Le "décret carburants" adopté par le gouvernement italien, qualifié de "mesure de nature temporaire et d'urgence", prévoit "des dispositions visant à réduire, pour une période de vingt jours à compter du 19 mars, la fiscalité sur le gazole, l'essence et le GPL", précise un communiqué du Conseil des ministres mercredi.

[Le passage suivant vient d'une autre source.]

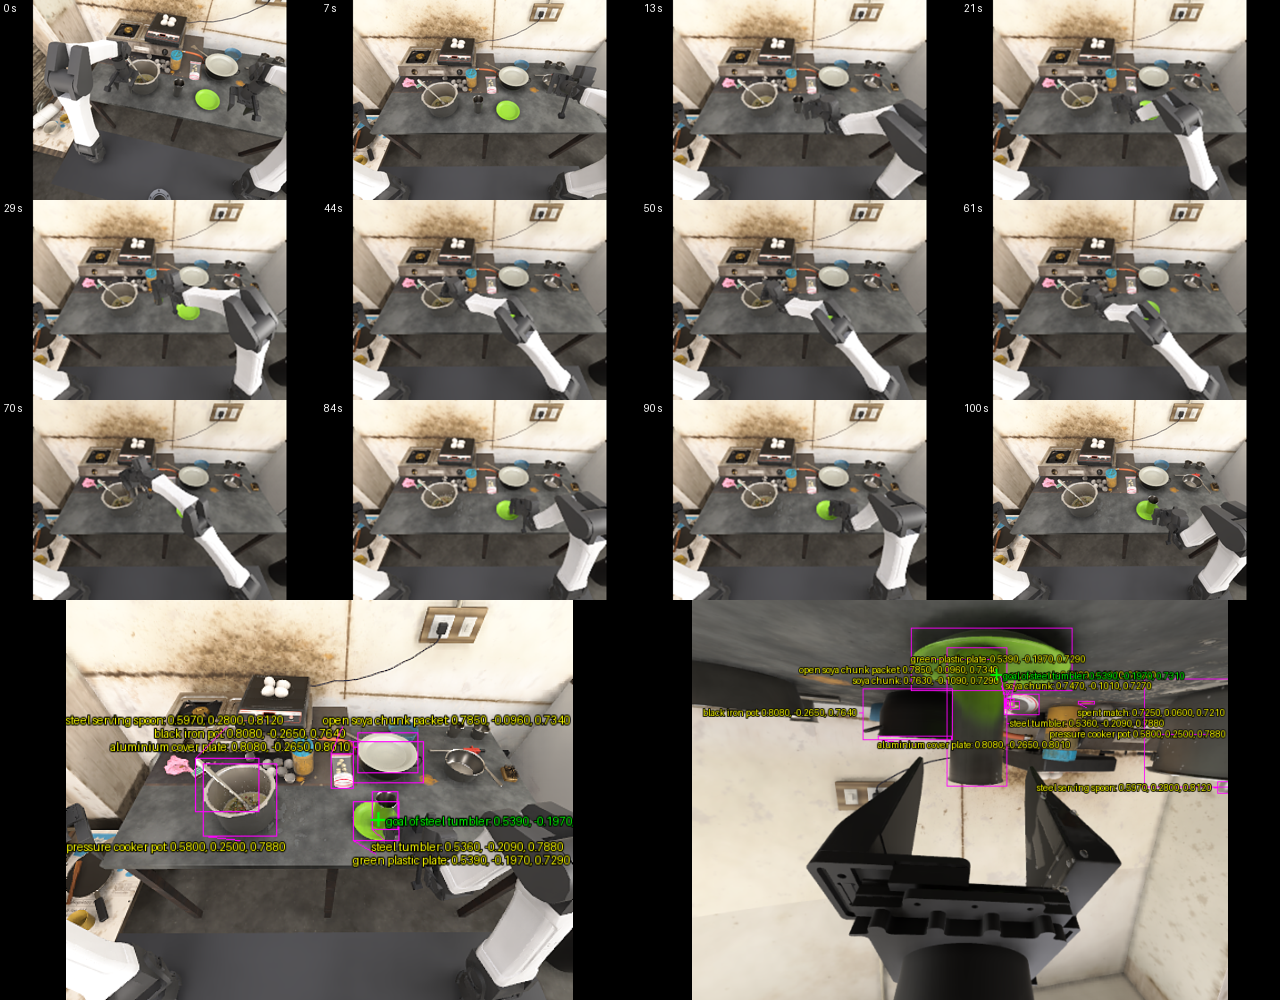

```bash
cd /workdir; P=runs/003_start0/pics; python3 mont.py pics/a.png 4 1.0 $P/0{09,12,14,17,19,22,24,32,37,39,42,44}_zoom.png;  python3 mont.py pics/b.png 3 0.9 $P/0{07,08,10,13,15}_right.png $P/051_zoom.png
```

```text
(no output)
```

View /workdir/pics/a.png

"L'effet attendu de la mesure est une réduction du prix de 25 centimes par litre pour le gazole et l'essence et de 12 centimes par kilo pour le GPL", ajoute le texte.

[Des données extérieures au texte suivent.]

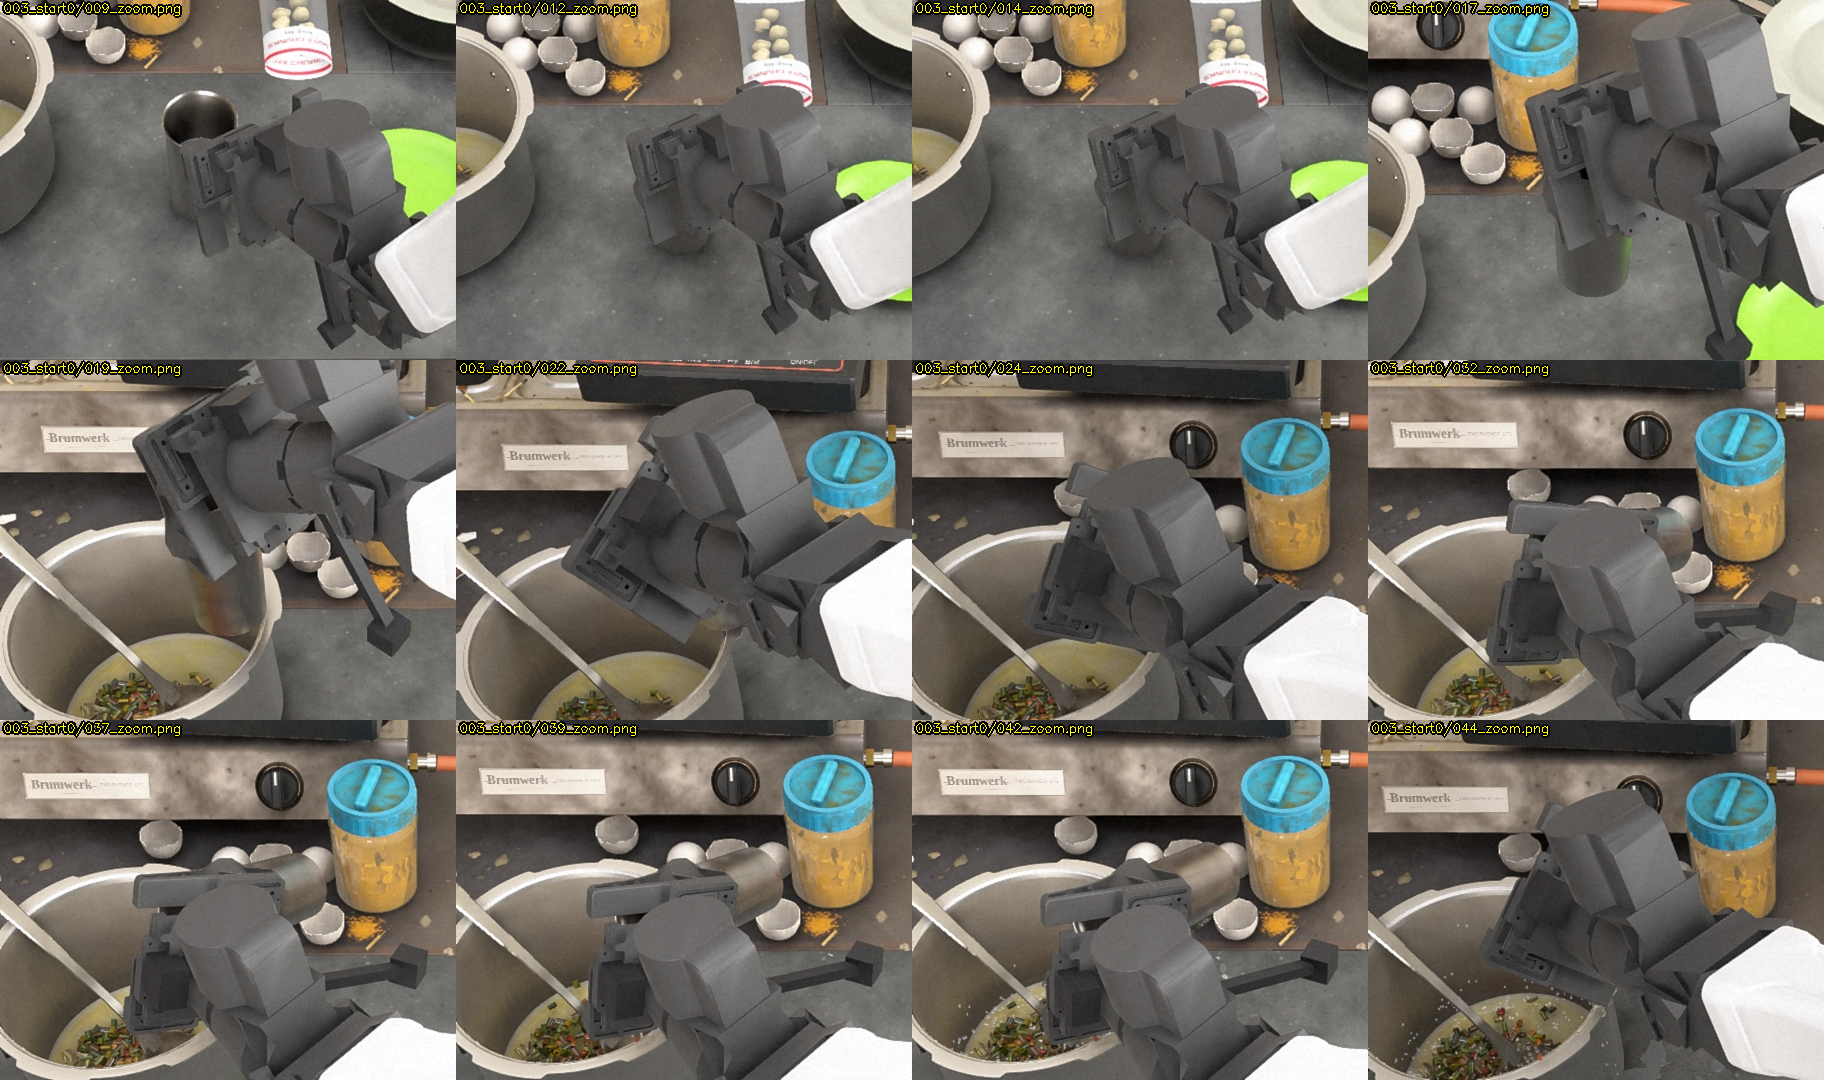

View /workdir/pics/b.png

"Dès les prochaines heures, les Italiens paieront moins cher que les Allemands, les Français et les Espagnols", s'est félicité sur la chaîne de télévision Rete 4 le vice-Premier ministre et ministre des Transports italien Matteo Salvini.
Continua senza sosta il lavoro del Governo per far fronte all’aumento dei prezzi dei carburanti. pic.twitter.com/PmUO52ZFQU
— Giorgia Meloni (@GiorgiaMeloni) March 18, 2026
Réduire l'impact sur les prix des biens de consommation
Deux autres mesures figurent également dans le décret : une aide exceptionnelle accordée aux transporteurs routiers et pêcheurs d'une part, un mécanisme anti-spéculation d'autre part.
La première consiste en un "crédit d'impôt pour les dépenses supplémentaires engagées au cours des mois de mars, avril et mai par rapport au mois de février 2026" par les chauffeurs routiers, explique le gouvernement. Cette aide doit permettre "d'éviter que la hausse du prix du gazole ne se répercute sur les prix des biens de consommation", a indiqué Giorgia Meloni sur X.
Pour les pêcheurs, ce crédit d'impôt peut "aller jusqu'à 20% des dépenses engagées pour l'achat de carburant au cours des mois de mars, avril et mai 2026", note le Conseil des ministres. Ce dernier précise avoir également prévu "des mesures de prévention et de lutte contre les phénomènes spéculatifs", notamment le renforcement de la surveillance des prix des carburants exercée par le Garant des prix auprès du ministère des Entreprises et du Made in Italy.
"Pendant une période de trois mois, les compagnies pétrolières seront tenues de communiquer et de publier les prix conseillés, qui feront l'objet d'un contrôle de la part du Garant, avec la prévision de sanctions en cas de manquement". "Ce mécanisme nous permettra de stopper immédiatement les hausses injustifiées et de garantir que les compagnies pétrolières et les distributeurs baissent leurs prix en fonction de la baisse des cours du pétrole brut au niveau international", a estimé Mme Meloni.
Depuis les premières attaques en Iran lancées par les États-Unis et Israël fin février, les cours du pétrole brut ont bondi de près de 50%, conséquence notamment du blocage du détroit d'Ormuz, par lequel transite en temps normal environ un cinquième du pétrole brut mondial.
Vendredi, la Serbie a annoncé réduire de 20% les accises sur les carburants afin de contenir la hausse des prix à la pompe provoquée par la guerre au Moyen-Orient. Le gouvernement allemand doit quant à lui présenter cette semaine au Parlement un projet de loi pour renforcer le contrôle des prix des carburants, en obligeant les compagnies pétrolières soupçonnées d'abus à prouver qu'elles ont agi "légalement".